Fig. A.1. Principles of feedback-based iterative wavefront optimization algorithms SSA, CSA and PA. (a) Principle of SSA, which sequentially optimizes and records the phase of each segment, and finally updates the optimized phases of all segments on the spatial light modulator. (b) Principle of CSA, which is the same as SSA except for that the modulator refreshed immediately after the phase of each segment is optimized. (c) Principle of PA, which randomly selects and optimizes the phases of a half of all segments and updates the spatial light modulator in each iteration. Light green indicates segments to be optimized, and dark green indicates segments which have been optimized.
Two other classic algorithms, CSA and PA, respectively, are demonstrated in Figs. A.1(b) and A.1(c).
Similar to SSA, CSA also requires traversing all the segments. The major difference between these two methods is that the phase of each segment is directly refreshed by its optimal value after each iteration in the CSA algorithm. As a result, even if the dynamic characteristics of the sample change, CSA is able to track accordingly.

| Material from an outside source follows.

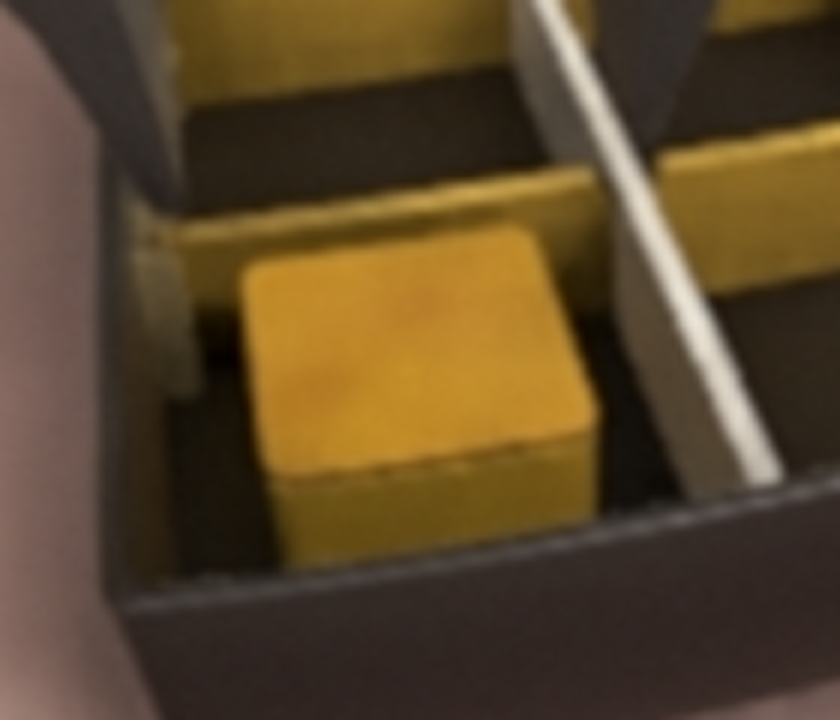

For PA, it is not necessary to obtain prior information about the stability of sample. The idea of PA is as follows: in each iteration, all segments are randomly divided into two groups (each group containing half segments) and the phases of segments in one group are simultaneously changed. As a result, the intensity of detected signal increases rapidly, especially after initial iteration. Besides, this algorithm is expected to be more robust to noise and can be quickly recovered from disturbances.75
Appendix B
PBR is a quantitative index of the focus contrast. The higher the PBR, the better the focus contrast. Besides, it has been proved that PBR is proportional to N/M, where M and N are the numbers of optical modes in the focus and the number of controllable modes on the SLM, respectively. So theoretically a larger N divided by a smaller M will consequently increase PBR. One way to increase N is to adopt SLMs with more controllable optical modes and PBR will be increased under the same experimental conditions. A smaller M might be achieved by using a smaller size guidestar. Caution should be taken if the guidestar with a very small size is adopted. For instance, in the TRUE system shown in Fig. 2, if the ultrasonic guidestar is very small in size, the area of ultrasonic modulation inside the scatter will be sharply reduced, which will greatly decrease the number of modulated scattered photons, weaken the signal intensity of the time-reversed wavefront and decrease the SNR. This will reduce the PBR. In addition, in order to more accurately evaluate the system performance and meanwhile set a criterion for suitable comparisons among different systems, a system efficiency index was proposed and defined as the ratio of the system implemented PBR to the theoretical PBR. In practical implementations, PBR is usually calculated by the ratio between the focus average intensity and the ensemble average of the intensities of speckles when a random wavefront is applied.